For Oracle, having their own linux distro that they can bundle with "large" sales of their product seems an excellent idea to me. Currently, when someone spends $50 million on Oracle licenses, Oracle still needs to recommend someone else's operating system to run the stuff on. Once installed, patches for that operating system need to be taken from the OS vendor. I'm sure all this makes life very difficult for Oracle. Example: MS-Windows is selected, and Microsoft release a security patch. Or RedHat is selected, and RH release a security patch. System administrator applies patch, and breaks the Oracle product. Hmm..who's responsible for sorting this out now?
If Oracle have their own linux version, then they can perform their own testing, include just the features that their products need, tune to match the needs of their products, and perform comprehensive testing before releasing any patches. And any of their staff who need to help fix stuff on such a system will only need to deal with one OS type.

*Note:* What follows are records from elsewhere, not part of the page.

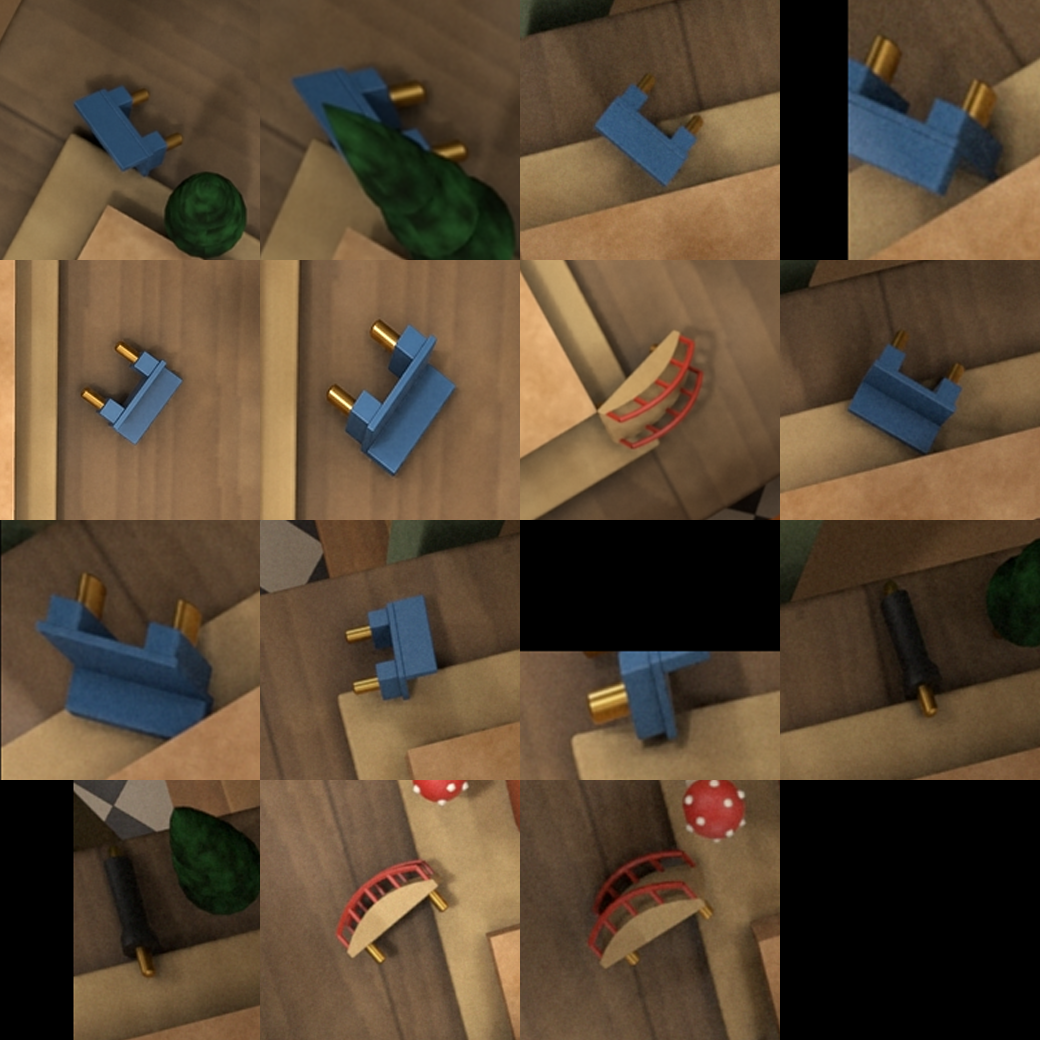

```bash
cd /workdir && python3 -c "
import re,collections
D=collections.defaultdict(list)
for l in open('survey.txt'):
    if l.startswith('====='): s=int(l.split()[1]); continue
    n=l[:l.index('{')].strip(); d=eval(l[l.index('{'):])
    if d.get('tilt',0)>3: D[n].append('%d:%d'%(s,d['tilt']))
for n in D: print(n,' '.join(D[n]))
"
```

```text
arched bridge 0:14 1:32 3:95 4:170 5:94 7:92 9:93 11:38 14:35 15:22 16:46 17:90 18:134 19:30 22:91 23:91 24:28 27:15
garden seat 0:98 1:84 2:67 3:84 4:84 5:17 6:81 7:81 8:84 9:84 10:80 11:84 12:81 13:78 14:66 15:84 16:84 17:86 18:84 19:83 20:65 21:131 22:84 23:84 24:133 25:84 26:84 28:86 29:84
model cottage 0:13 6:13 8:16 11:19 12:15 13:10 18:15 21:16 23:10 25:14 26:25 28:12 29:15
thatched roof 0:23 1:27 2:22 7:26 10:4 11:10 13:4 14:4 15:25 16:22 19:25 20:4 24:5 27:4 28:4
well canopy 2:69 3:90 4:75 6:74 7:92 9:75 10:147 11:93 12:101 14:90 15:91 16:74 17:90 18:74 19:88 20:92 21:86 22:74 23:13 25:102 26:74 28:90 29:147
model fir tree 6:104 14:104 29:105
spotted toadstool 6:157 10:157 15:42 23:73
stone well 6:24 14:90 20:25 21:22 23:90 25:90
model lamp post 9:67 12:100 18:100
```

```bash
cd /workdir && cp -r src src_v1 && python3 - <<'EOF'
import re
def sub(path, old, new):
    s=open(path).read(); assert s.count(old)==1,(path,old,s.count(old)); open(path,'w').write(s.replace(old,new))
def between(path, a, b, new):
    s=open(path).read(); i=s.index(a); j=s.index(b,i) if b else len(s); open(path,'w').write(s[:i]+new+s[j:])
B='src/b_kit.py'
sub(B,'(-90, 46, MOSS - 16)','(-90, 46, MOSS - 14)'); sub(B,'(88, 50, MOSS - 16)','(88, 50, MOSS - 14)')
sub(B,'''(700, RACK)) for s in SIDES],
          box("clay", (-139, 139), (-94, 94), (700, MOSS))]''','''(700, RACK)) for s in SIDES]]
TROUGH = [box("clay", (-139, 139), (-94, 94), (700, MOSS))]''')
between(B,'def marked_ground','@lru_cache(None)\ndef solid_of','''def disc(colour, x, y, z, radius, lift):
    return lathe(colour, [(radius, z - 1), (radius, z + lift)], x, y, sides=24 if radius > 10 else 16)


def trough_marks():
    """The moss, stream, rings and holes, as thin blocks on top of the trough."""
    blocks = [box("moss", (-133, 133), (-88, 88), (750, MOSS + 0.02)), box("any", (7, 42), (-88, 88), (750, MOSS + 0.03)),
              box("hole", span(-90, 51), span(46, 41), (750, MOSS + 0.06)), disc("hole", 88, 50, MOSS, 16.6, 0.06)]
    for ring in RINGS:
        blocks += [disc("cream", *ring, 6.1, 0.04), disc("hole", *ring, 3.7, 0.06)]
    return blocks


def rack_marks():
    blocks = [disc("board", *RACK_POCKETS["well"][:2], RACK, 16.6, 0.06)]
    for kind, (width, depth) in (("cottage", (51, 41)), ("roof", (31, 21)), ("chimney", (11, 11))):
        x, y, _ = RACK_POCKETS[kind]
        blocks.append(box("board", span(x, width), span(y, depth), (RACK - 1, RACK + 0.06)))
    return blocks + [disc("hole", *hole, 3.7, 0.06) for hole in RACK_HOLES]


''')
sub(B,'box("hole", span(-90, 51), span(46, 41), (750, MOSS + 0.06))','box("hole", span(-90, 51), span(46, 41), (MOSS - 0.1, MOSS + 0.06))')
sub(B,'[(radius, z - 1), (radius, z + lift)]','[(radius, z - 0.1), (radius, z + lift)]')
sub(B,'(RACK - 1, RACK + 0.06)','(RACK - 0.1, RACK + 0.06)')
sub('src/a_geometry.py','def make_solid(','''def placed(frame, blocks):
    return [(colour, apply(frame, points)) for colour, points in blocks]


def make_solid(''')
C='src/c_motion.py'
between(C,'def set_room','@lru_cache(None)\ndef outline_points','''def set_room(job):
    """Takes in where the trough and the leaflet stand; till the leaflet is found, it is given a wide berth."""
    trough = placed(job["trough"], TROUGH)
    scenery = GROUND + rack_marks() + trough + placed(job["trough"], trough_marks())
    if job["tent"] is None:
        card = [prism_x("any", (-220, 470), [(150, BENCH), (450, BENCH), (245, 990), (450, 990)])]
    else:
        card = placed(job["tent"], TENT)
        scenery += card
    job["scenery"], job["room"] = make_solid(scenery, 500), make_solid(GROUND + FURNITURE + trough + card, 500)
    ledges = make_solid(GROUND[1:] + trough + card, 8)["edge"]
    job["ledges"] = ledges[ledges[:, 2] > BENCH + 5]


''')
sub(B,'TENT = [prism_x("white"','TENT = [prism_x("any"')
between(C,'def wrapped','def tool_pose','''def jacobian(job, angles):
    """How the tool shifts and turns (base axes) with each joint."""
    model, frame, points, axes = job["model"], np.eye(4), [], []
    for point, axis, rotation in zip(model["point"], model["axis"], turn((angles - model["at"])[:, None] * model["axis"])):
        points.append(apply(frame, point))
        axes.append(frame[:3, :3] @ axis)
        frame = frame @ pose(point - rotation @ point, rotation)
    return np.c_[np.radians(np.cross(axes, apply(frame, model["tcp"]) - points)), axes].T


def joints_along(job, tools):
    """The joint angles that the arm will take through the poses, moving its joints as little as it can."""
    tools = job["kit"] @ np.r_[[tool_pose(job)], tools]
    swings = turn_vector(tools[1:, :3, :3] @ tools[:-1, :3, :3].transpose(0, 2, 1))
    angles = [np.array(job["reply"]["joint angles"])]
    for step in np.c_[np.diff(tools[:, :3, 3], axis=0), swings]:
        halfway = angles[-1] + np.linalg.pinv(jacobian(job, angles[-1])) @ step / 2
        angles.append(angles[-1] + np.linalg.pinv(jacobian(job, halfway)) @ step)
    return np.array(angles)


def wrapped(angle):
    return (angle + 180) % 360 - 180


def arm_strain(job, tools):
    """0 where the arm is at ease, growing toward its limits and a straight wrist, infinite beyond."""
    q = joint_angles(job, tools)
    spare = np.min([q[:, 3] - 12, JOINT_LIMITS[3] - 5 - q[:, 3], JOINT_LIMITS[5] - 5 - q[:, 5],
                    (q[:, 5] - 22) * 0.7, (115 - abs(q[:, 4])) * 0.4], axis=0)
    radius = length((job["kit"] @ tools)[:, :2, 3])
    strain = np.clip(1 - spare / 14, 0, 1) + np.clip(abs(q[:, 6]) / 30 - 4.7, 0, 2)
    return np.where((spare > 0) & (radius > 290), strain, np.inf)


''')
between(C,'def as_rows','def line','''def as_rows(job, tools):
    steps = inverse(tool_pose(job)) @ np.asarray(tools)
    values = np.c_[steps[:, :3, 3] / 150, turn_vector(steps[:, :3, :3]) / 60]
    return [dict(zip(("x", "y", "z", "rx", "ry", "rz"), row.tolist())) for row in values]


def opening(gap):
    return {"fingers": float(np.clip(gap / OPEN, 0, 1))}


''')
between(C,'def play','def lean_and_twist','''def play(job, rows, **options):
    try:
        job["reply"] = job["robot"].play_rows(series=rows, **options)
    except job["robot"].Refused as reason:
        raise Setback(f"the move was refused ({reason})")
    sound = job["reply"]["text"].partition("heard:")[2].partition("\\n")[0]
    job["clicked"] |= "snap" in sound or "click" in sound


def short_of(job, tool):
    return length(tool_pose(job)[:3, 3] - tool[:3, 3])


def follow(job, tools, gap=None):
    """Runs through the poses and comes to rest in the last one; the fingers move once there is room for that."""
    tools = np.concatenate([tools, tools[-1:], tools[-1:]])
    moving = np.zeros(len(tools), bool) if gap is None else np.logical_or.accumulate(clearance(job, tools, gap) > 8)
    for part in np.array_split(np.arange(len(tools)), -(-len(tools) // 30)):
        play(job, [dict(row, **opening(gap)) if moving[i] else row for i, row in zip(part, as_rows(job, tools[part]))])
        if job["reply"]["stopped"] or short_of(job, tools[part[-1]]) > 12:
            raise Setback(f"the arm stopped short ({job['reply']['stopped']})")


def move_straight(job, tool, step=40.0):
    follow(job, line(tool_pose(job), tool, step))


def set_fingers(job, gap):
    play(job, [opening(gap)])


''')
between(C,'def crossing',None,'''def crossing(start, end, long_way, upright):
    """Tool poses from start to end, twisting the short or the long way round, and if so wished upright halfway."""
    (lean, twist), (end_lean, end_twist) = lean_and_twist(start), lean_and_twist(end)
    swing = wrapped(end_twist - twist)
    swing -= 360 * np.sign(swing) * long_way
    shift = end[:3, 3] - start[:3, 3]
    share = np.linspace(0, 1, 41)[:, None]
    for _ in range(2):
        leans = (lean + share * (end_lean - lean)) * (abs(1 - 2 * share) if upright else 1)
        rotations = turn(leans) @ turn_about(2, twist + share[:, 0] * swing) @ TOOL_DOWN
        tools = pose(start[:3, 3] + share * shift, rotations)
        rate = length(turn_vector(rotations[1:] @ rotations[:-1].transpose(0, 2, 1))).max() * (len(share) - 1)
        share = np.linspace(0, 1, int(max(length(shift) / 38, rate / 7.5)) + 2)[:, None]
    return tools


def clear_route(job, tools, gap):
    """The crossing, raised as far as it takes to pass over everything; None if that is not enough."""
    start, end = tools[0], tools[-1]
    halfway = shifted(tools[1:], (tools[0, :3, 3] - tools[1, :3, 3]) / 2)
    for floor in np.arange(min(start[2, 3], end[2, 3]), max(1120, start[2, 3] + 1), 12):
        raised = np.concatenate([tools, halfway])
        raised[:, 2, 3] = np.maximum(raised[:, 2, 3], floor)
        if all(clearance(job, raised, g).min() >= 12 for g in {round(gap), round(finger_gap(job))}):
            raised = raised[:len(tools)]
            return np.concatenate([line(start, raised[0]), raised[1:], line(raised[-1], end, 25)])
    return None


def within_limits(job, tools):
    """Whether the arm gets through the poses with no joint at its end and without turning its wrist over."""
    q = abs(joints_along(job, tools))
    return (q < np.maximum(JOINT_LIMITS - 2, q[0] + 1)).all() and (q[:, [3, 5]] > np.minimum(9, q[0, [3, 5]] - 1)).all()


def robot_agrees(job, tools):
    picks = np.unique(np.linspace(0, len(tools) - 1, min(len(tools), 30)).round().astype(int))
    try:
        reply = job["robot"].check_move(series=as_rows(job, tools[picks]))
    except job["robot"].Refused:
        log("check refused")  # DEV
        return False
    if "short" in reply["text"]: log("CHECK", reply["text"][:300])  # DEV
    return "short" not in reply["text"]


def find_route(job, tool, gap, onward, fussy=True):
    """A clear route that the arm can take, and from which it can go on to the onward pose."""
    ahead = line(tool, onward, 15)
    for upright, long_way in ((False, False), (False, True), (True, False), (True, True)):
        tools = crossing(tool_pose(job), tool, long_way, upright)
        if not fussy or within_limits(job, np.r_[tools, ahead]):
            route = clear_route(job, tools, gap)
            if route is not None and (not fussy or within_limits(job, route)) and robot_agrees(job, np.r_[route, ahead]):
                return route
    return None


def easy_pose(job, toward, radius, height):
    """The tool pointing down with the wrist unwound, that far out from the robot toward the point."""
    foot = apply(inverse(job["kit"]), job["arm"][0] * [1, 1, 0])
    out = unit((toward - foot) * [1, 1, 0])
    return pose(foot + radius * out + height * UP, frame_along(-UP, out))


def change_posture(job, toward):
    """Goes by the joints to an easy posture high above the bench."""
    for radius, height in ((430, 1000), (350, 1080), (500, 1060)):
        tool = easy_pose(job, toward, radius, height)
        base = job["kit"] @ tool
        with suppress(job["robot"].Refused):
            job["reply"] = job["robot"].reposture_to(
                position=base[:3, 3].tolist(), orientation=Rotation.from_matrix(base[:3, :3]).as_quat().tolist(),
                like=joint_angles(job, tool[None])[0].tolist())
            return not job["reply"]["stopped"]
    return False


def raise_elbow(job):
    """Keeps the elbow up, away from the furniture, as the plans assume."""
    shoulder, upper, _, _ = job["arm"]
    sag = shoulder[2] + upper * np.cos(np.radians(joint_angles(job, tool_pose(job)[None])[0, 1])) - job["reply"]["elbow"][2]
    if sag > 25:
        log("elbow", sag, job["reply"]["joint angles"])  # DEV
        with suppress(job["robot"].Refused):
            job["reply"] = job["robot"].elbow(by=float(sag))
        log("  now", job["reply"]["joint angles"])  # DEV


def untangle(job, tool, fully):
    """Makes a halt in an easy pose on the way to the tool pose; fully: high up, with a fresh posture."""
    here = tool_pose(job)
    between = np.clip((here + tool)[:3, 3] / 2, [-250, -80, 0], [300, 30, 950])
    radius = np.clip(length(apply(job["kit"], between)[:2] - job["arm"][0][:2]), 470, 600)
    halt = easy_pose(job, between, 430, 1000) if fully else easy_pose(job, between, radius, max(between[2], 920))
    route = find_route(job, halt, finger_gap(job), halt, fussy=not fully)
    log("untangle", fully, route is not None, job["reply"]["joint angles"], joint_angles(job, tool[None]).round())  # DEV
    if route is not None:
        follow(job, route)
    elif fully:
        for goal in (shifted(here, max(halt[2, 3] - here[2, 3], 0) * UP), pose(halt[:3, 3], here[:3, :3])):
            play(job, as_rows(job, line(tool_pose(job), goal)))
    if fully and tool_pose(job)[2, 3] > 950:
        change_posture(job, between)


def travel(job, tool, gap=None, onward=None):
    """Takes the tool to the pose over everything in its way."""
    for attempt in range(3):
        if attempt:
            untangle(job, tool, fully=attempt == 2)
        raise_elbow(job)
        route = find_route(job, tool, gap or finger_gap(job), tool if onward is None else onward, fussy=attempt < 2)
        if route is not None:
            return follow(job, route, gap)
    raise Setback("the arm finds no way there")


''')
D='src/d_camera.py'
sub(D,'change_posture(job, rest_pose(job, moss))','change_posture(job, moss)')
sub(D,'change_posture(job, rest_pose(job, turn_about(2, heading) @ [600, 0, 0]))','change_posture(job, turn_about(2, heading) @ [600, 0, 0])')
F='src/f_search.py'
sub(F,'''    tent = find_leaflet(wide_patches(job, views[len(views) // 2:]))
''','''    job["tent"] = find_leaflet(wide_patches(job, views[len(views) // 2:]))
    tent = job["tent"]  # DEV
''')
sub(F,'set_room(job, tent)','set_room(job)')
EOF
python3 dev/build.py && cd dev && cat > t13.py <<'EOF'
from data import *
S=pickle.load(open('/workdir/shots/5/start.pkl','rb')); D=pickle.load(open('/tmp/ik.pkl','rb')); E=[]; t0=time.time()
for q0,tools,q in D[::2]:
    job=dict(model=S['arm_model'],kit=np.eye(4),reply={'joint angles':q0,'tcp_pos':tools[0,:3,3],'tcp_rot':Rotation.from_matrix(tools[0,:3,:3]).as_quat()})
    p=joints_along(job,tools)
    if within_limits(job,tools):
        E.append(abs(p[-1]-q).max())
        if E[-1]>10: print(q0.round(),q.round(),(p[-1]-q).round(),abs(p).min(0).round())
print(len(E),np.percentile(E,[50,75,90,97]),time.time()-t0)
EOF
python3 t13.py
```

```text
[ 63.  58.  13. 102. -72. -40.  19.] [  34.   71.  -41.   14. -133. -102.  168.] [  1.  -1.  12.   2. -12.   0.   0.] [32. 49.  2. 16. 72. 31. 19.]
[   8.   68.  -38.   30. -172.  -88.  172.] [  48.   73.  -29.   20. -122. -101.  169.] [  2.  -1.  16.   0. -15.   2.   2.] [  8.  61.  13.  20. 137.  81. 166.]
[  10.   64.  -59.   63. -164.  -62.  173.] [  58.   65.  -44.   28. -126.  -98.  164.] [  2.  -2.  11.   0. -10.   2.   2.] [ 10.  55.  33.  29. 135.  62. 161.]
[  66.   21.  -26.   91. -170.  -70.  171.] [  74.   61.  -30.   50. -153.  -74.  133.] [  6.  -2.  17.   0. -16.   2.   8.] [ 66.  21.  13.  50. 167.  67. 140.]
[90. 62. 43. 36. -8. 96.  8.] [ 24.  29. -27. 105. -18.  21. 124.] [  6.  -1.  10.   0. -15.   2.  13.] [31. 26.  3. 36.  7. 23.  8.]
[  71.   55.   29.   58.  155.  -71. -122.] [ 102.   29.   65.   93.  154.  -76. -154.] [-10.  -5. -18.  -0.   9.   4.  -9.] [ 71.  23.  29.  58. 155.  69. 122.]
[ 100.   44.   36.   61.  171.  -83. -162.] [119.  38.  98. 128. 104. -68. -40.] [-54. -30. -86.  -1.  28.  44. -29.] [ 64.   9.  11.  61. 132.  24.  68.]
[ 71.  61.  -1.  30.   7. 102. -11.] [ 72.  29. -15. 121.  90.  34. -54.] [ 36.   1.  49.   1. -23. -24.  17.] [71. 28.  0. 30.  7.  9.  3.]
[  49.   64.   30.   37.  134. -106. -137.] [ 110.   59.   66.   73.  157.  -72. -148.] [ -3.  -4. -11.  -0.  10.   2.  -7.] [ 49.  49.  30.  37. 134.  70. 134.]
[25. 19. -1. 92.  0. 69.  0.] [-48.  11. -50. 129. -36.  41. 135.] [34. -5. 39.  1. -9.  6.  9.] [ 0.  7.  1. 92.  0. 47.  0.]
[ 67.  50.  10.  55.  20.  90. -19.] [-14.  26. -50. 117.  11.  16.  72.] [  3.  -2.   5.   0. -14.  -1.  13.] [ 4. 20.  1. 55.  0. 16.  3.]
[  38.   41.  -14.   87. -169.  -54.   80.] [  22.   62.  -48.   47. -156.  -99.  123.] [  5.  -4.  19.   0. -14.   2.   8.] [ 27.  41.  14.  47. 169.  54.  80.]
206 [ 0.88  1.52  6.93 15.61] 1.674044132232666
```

This is of course different from "small" sales, where someone buys one license of an Oracle database server, and runs it on an existing system. They will still need to provide Oracle for these platforms as small sales often become big ones later. However maintenance of the system is then more on the shoulders of the purchaser. If a patch to the OS breaks Oracle, Oracle can justifiably say it's your own fault.
And if Oracle are going to develop and support their own Linux distribution, then it makes some sense to reuse those inhouse skills to actually offer it to the public as a general-purpose OS. I do agree with a prior poster that this risks a conflict of interest vs other linux distros though.
The article clearly talks about "a complete software stack" which seems to me to imply having the ability to bundle an OS with their products is the priority. Buying someone like Novell might be one way to achieve that. However going for Mandriva might make more sense; still an excellent core developer group but less expensive to buy. Or they could just hire the right people and start their own distro.